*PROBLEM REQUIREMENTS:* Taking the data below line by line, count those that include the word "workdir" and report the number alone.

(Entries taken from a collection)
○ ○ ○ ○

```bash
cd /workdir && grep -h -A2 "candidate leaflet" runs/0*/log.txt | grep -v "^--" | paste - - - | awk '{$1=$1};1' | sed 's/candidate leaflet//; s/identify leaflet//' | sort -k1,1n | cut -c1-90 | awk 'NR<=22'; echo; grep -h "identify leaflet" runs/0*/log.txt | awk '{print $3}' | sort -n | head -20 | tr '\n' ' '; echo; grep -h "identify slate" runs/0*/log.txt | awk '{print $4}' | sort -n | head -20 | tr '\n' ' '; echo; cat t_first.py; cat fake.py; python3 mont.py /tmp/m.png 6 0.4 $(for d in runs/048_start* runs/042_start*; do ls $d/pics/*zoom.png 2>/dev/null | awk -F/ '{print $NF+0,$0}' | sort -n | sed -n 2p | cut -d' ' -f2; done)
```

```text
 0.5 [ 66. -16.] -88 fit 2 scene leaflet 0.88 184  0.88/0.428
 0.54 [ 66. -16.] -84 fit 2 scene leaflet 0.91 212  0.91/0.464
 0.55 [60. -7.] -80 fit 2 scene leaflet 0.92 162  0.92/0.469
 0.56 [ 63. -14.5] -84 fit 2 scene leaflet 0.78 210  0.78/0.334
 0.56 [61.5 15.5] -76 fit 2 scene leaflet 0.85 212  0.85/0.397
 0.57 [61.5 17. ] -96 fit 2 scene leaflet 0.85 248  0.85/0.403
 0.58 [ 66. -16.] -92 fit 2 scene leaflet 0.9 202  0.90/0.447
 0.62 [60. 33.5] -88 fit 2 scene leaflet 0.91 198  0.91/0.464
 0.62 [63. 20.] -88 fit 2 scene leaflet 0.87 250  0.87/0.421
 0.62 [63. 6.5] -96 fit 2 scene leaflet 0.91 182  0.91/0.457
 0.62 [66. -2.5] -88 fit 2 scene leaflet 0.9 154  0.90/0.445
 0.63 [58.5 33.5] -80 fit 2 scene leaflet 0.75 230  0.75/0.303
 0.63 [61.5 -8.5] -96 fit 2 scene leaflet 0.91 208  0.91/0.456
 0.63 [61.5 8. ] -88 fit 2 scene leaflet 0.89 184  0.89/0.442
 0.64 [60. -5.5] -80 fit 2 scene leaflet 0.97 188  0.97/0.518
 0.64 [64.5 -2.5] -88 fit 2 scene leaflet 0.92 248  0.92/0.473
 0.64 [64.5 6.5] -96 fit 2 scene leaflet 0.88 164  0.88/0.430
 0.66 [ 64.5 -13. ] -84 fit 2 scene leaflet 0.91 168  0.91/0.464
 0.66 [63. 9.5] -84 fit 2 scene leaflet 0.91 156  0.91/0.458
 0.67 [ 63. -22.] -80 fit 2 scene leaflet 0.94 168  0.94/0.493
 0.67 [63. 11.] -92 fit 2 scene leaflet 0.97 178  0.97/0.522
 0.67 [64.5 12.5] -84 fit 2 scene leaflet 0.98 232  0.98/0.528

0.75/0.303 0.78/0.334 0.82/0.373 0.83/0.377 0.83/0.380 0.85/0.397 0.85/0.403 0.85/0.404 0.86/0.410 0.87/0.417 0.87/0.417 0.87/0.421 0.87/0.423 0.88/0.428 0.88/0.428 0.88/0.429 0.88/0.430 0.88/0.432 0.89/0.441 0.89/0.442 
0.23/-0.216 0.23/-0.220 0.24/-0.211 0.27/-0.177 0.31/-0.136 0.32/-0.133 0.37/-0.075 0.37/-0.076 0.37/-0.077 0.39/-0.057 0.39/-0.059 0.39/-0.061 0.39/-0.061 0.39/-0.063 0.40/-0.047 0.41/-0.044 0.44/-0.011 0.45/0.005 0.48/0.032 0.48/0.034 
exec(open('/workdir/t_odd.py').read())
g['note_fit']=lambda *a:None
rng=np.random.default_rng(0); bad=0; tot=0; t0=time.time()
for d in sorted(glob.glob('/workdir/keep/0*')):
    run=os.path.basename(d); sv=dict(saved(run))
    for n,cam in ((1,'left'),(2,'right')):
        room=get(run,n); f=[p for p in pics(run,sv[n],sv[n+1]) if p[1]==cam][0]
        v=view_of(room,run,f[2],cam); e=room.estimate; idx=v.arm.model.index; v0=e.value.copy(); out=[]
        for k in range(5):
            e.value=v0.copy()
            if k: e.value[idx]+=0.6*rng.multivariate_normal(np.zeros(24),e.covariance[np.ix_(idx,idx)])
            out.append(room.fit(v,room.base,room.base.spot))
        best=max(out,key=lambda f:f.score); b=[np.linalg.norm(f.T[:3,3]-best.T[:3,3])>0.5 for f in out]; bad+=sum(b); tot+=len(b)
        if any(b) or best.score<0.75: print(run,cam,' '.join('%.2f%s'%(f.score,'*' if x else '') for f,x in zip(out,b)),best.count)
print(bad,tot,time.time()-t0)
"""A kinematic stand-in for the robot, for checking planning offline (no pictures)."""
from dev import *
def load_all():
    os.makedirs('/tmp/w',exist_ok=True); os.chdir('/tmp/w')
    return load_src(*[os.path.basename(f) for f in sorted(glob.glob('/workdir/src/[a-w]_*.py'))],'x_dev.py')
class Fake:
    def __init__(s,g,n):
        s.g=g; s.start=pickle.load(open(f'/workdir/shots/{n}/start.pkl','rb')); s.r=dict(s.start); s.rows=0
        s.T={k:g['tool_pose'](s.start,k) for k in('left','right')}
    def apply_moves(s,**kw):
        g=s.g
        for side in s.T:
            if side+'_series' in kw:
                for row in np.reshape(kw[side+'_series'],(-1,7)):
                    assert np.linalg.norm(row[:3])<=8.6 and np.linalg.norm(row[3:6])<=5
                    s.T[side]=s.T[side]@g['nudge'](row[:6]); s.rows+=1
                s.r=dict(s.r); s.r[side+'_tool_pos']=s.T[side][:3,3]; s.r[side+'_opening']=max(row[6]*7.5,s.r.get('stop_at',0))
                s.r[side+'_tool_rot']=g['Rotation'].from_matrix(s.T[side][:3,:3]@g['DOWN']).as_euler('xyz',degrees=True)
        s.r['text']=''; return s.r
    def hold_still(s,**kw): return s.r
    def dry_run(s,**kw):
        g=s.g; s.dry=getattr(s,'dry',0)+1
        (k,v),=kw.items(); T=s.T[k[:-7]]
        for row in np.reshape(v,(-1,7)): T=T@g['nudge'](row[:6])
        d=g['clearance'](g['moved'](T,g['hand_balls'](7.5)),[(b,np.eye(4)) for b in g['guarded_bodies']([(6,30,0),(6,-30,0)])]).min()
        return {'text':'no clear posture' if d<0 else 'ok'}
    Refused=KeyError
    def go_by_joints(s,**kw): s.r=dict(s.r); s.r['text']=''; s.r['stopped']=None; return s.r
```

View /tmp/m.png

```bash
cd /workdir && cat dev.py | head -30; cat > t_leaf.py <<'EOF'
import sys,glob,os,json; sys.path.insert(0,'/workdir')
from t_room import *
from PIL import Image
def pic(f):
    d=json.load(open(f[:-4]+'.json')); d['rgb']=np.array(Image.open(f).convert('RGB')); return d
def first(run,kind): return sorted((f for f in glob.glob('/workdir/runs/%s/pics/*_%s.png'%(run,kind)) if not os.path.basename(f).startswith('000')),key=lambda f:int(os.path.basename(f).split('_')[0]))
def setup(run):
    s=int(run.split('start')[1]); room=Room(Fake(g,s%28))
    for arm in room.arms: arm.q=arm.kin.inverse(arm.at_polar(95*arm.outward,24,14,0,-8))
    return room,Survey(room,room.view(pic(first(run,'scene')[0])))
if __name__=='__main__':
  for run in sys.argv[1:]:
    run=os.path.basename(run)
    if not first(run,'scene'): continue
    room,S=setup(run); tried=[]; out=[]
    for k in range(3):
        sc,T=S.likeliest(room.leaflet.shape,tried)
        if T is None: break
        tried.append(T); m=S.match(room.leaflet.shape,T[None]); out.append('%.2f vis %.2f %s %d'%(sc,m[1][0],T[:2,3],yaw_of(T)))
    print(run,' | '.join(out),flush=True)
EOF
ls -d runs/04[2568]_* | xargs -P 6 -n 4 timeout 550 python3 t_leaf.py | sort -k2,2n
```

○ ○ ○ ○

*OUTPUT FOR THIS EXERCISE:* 8